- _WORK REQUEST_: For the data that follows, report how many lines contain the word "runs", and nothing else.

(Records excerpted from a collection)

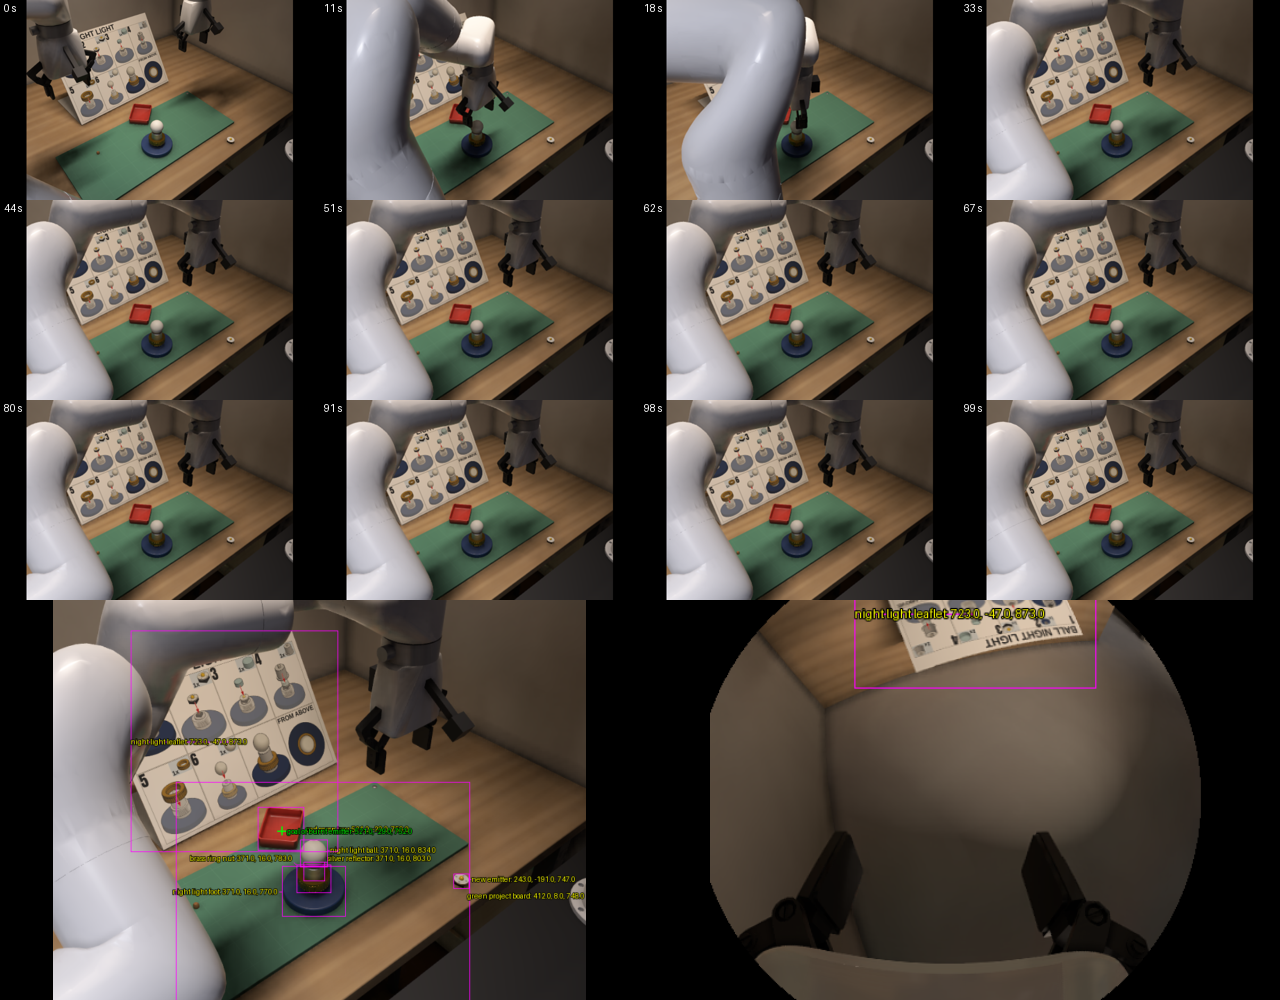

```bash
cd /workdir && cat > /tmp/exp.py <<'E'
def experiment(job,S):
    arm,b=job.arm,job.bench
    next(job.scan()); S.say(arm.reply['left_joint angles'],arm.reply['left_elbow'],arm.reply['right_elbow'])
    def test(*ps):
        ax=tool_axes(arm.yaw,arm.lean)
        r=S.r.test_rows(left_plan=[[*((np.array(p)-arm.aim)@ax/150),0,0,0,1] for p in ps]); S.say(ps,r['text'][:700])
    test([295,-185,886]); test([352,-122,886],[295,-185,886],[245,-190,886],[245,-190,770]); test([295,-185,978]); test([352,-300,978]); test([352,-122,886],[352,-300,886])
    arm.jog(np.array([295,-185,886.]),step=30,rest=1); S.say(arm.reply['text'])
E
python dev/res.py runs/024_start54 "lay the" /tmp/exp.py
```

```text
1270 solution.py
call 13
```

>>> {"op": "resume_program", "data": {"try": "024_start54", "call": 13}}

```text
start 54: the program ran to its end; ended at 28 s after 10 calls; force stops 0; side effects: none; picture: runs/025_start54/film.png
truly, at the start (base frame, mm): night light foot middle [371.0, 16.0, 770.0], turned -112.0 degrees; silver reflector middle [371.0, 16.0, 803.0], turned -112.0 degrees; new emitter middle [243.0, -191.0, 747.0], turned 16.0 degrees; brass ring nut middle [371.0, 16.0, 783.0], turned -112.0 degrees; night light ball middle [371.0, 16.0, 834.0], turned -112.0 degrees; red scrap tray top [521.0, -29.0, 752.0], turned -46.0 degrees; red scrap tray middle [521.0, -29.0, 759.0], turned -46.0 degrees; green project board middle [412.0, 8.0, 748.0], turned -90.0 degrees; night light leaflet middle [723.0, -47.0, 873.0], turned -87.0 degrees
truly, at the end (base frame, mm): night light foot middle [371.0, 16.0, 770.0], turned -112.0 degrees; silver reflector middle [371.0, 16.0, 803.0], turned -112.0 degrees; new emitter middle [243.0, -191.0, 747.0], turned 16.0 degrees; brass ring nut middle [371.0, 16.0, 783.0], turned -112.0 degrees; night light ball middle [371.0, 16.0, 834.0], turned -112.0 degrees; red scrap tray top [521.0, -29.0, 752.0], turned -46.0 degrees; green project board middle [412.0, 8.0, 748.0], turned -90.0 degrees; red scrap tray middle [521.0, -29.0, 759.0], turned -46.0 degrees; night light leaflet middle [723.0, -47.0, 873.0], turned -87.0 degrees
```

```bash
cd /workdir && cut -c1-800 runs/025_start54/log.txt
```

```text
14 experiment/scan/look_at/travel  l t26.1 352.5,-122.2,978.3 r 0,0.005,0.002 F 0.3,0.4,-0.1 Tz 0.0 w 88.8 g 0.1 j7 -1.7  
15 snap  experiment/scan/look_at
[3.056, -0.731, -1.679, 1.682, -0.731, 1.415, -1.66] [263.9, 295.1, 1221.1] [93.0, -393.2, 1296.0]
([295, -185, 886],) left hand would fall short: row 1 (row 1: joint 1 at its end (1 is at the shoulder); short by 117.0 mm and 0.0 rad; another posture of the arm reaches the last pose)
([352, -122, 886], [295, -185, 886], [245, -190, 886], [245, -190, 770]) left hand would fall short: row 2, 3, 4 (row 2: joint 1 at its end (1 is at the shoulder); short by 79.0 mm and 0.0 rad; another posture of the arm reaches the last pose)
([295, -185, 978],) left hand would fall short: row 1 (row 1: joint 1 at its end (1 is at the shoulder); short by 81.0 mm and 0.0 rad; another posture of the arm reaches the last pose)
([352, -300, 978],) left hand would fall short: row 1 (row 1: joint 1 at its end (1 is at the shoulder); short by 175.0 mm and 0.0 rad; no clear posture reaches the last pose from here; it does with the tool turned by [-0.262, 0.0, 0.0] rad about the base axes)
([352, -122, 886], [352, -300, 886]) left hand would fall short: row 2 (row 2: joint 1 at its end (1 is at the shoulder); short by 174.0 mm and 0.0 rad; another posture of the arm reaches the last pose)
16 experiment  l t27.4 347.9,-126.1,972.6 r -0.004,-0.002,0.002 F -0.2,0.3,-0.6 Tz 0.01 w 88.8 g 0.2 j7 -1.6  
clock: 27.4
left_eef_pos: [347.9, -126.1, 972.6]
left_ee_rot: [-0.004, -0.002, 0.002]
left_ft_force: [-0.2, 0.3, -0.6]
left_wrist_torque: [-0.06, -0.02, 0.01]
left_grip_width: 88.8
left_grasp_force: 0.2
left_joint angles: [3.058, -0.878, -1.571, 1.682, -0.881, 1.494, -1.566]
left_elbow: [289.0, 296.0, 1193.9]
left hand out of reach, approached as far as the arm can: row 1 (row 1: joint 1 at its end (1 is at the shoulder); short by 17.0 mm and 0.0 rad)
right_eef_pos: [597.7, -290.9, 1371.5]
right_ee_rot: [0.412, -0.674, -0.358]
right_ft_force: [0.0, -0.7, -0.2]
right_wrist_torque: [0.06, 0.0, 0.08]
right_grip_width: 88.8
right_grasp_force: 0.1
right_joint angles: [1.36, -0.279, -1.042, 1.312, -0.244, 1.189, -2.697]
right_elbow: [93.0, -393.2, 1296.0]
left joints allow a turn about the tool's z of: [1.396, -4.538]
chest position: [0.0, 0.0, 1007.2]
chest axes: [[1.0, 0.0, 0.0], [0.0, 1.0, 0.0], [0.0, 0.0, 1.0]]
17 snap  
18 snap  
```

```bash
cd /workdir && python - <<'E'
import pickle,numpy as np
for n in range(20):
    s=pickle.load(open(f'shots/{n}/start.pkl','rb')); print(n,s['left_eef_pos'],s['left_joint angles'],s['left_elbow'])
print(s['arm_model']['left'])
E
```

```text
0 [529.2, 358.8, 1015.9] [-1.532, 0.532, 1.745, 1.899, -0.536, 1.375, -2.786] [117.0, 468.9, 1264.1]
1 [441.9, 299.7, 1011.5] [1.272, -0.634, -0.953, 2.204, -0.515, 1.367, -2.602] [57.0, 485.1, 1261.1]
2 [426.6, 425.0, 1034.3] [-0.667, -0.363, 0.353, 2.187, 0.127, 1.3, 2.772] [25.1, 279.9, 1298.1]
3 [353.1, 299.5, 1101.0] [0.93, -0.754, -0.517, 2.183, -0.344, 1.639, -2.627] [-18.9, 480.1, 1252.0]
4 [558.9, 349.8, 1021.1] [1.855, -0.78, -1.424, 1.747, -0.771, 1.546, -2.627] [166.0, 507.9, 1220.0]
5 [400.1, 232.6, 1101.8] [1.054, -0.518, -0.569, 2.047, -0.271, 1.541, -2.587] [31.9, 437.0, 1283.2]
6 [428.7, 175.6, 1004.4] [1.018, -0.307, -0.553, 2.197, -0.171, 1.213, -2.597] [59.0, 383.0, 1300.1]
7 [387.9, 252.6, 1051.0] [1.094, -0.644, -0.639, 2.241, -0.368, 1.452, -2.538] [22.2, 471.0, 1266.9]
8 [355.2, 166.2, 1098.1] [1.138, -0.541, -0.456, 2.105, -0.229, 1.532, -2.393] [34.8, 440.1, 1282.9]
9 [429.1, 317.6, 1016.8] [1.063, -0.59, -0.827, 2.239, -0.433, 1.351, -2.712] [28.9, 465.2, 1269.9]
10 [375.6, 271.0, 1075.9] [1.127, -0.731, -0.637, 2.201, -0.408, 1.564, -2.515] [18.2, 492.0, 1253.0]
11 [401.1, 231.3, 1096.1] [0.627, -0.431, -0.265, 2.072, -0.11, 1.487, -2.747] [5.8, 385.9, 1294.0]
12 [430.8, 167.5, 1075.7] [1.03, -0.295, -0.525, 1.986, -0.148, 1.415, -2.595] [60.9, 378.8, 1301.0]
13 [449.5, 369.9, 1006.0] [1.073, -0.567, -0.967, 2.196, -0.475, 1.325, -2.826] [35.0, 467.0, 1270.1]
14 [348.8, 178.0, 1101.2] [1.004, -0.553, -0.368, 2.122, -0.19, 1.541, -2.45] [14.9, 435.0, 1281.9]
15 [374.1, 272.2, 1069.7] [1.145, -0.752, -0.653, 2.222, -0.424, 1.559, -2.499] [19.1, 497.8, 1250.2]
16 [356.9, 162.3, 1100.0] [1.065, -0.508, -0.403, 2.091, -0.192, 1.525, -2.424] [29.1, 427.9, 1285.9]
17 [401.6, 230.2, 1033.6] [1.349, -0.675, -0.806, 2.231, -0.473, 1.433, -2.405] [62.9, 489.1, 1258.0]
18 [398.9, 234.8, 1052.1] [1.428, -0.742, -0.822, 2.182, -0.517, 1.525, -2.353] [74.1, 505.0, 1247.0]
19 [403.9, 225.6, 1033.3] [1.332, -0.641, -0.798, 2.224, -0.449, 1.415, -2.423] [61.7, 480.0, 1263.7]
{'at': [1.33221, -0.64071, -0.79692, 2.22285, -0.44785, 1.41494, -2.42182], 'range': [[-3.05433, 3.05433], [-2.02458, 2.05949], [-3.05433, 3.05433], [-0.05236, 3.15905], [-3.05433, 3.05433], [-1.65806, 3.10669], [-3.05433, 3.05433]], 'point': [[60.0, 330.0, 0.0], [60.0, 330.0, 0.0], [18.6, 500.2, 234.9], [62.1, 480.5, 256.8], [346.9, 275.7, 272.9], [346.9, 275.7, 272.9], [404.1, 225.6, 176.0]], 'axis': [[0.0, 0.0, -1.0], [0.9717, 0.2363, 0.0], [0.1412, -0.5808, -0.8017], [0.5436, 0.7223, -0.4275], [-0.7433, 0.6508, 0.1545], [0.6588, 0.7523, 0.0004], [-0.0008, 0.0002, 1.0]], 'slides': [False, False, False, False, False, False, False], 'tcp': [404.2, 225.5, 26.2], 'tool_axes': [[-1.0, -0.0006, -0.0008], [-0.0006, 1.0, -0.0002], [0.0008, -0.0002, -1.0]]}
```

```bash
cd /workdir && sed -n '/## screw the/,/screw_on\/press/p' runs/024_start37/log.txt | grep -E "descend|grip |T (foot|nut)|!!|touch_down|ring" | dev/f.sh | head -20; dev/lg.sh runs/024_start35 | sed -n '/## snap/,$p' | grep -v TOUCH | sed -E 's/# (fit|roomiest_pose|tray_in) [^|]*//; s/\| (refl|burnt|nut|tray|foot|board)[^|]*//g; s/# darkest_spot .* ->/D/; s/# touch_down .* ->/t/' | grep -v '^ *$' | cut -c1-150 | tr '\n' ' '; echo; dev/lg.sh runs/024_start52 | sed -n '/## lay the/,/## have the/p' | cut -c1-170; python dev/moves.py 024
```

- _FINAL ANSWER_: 4